Efficient and Scalable Recommendation via Item-Item Graph Partitioning
- URL: http://arxiv.org/abs/2207.05959v1
- Date: Wed, 13 Jul 2022 04:37:48 GMT
- Title: Efficient and Scalable Recommendation via Item-Item Graph Partitioning
- Authors: Tianjun Wei, Jianghong Ma, Tommy W. S. Chow
- Abstract summary: Collaborative filtering (CF) is a widely searched problem in recommender systems.
We propose an efficient and scalable recommendation via item-item graph partitioning (ERGP)
- Score: 10.390315462253726
- License: http://creativecommons.org/licenses/by-sa/4.0/
- Abstract: Collaborative filtering (CF) is a widely searched problem in recommender
systems. Linear autoencoder is a kind of well-established method for CF, which
estimates item-item relations through encoding user-item interactions. Despite
the excellent performance of linear autoencoders, the rapidly increasing
computational and storage costs caused by the growing number of items limit
their scalabilities in large-scale real-world scenarios.
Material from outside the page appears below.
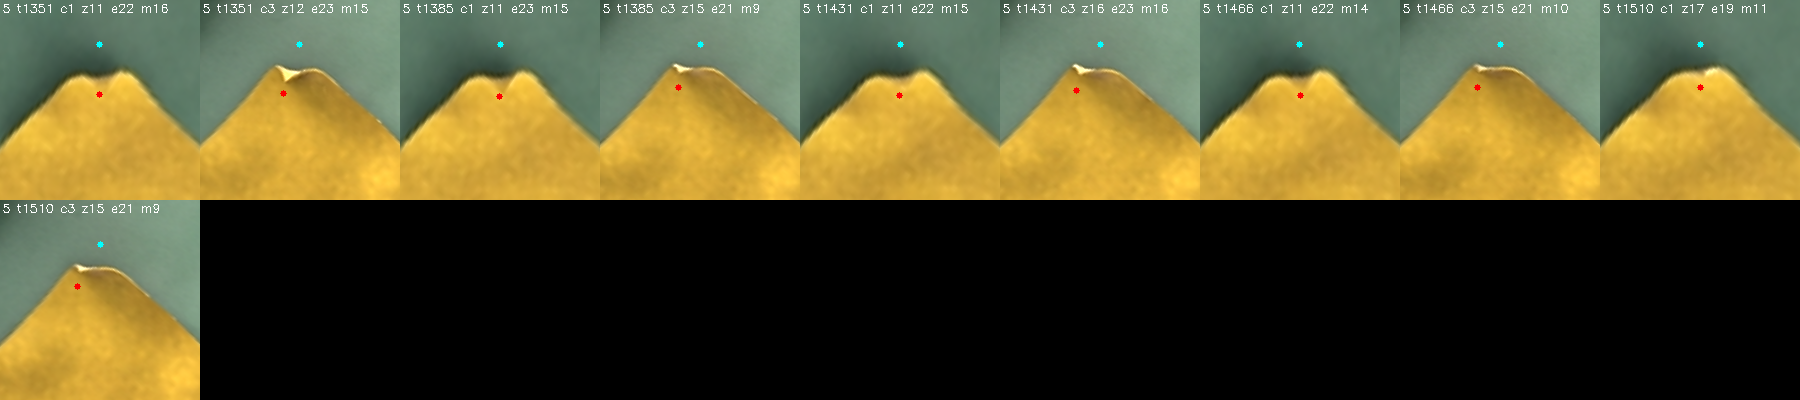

Recently, graph-based
approaches have achieved success on CF with high scalability, and have been
shown to have commonalities with linear autoencoders in user-item interaction
modeling. Motivated by this, we propose an efficient and scalable
recommendation via item-item graph partitioning (ERGP), aiming to address the
limitations of linear autoencoders. In particular, a recursive graph
partitioning strategy is proposed to ensure that the item set is divided into
several partitions of finite size. Linear autoencoders encode user-item
interactions within partitions while preserving global information across the
entire item set. This allows ERGP to have guaranteed efficiency and high
scalability when the number of items increases. Experiments conducted on 3
public datasets and 3 open benchmarking datasets demonstrate the effectiveness
of ERGP, which outperforms state-of-the-art models with lower training time and
storage costs.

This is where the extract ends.